Channing Ward

No. 71, 95
- Position: Defensive tackle

Personal information
- Born: September 17, 1992 (age 33) Aberdeen, Mississippi, U.S.
- Listed height: 6 ft 4 in (1.93 m)
- Listed weight: 310 lb (141 kg)

Career information
- High school: Aberdeen
- College: Mississippi
- NFL draft: 2016: undrafted

Career history
- Tampa Bay Buccaneers (2016–2018); St. Louis BattleHawks (2020);

Career NFL statistics
- Total tackles: 5
- Stats at Pro Football Reference

= Channing Ward =

American football player (born 1992)

Channing Jevante Ward (born September 17, 1992) is an American former professional football player who was a defensive tackle in the National Football League (NFL). He played college football for the Ole Miss Rebels. Ward coached the defensive line at New Albany High School in New Albany, Mississippi but he now coaches at St. Andrew’s Episcopal School in Ridgeland (Mississippi).

==Early life==
He was born in 1992 in Aberdeen, Mississippi to parents Bob Evans and Cora Ward. He played football at Aberdeen High as a defensive end. Ward's high school career included numerous awards and recognition. Among his distinctions Ward was listed No. 2 on The Clarion-Ledger's Top Ten Most Wanted List. The Ledger also awarded him first-team All-State honors during his junior and senior years.

==College career==
Ward committed to the University of Mississippi and first played in 2012. As a defensive end on special teams, Ward played every game during the 2012 and 2013 seasons and played as a backup defensive end on special teams during the 2014 season. After the 2015 season, Ward finished with 4 game starts and career highs of 35 tackles, 6.5 tackles, 3.0 sacks and 3 passes defended. While at Mississippi, Ward majored in Criminal Justice

==Professional career==
Ward signed with the Buccaneers as an undrafted free agent in 2016. He made the Buccaneers' initial 53-man roster, playing in five games with one start over nine weeks and recording five tackles before being released on November 16, 2016. He was re-signed to the practice squad the next day.

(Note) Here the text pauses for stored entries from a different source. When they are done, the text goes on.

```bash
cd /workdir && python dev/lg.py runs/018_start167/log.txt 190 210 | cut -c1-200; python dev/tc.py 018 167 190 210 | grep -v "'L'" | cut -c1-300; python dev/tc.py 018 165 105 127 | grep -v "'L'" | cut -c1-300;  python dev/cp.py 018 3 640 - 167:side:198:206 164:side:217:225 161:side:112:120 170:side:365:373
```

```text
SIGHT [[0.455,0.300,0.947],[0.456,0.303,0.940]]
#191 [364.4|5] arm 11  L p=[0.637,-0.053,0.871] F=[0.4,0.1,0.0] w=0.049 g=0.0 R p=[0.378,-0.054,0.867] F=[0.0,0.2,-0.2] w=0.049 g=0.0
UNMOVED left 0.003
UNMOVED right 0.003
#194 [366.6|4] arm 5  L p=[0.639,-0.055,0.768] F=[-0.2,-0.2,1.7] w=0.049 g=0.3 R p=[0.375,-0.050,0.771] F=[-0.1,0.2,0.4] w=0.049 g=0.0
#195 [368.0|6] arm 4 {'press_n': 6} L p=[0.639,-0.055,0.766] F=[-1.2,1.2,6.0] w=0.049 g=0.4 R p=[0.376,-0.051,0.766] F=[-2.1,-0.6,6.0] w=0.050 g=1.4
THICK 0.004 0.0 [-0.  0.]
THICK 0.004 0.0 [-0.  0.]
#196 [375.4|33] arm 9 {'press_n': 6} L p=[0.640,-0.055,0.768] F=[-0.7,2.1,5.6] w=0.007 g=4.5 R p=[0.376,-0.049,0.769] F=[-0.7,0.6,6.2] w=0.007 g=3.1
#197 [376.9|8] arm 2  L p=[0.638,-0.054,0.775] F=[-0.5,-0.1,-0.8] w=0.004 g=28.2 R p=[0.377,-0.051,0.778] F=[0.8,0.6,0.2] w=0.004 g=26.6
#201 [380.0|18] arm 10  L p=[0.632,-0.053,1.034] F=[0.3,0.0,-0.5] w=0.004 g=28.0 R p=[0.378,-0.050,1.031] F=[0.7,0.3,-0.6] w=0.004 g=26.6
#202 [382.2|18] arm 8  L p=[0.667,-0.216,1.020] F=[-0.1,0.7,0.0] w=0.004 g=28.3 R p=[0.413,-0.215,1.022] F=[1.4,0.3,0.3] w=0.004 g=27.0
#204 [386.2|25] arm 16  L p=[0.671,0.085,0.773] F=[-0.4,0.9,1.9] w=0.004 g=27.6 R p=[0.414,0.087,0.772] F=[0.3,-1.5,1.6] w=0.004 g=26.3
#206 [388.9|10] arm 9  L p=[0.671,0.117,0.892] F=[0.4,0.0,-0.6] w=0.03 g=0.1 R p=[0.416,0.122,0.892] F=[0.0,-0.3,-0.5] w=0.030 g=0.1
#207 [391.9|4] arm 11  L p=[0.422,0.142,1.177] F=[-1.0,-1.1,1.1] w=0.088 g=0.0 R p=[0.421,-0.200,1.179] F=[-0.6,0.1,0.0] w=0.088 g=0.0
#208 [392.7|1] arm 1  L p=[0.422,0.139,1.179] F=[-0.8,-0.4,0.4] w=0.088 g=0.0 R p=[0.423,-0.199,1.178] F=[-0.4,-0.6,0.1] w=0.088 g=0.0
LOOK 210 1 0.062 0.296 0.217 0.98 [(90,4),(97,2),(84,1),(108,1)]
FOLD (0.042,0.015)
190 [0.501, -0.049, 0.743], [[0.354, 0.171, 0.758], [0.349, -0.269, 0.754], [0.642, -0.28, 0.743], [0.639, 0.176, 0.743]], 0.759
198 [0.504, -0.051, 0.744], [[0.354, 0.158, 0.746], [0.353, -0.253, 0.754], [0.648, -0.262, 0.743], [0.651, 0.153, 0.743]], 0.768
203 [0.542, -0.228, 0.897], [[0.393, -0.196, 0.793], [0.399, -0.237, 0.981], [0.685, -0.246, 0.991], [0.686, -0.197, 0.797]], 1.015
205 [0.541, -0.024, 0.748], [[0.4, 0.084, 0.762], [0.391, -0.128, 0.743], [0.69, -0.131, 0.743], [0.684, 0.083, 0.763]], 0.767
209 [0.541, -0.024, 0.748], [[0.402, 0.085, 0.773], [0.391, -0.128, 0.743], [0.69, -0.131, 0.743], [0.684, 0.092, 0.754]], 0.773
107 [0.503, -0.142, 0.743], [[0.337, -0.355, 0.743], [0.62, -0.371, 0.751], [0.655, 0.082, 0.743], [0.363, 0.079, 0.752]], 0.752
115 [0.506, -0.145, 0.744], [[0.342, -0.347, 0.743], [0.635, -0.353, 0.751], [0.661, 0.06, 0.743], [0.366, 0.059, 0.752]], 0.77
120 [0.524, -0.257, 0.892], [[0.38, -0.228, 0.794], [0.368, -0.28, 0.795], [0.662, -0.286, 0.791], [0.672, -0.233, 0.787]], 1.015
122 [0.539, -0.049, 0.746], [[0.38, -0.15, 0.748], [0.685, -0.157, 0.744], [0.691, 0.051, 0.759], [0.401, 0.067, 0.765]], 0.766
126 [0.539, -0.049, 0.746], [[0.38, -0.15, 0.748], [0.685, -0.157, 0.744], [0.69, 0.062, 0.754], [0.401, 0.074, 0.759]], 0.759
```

He was promoted back to the active roster on December 29, 2016.

On September 5, 2017, Ward was waived by the Buccaneers and was re-signed to the practice squad on September 14. He was promoted to the active roster on December 20, 2017.

On July 25, 2018, Ward was waived by the Buccaneers with a non-football injury designation after suffering a torn patellar tendon. He was released on September 19, 2018.

In October 2019, Ward was selected by the St. Louis BattleHawks in the 2020 XFL draft. He had his contract terminated when the league suspended operations on April 10, 2020.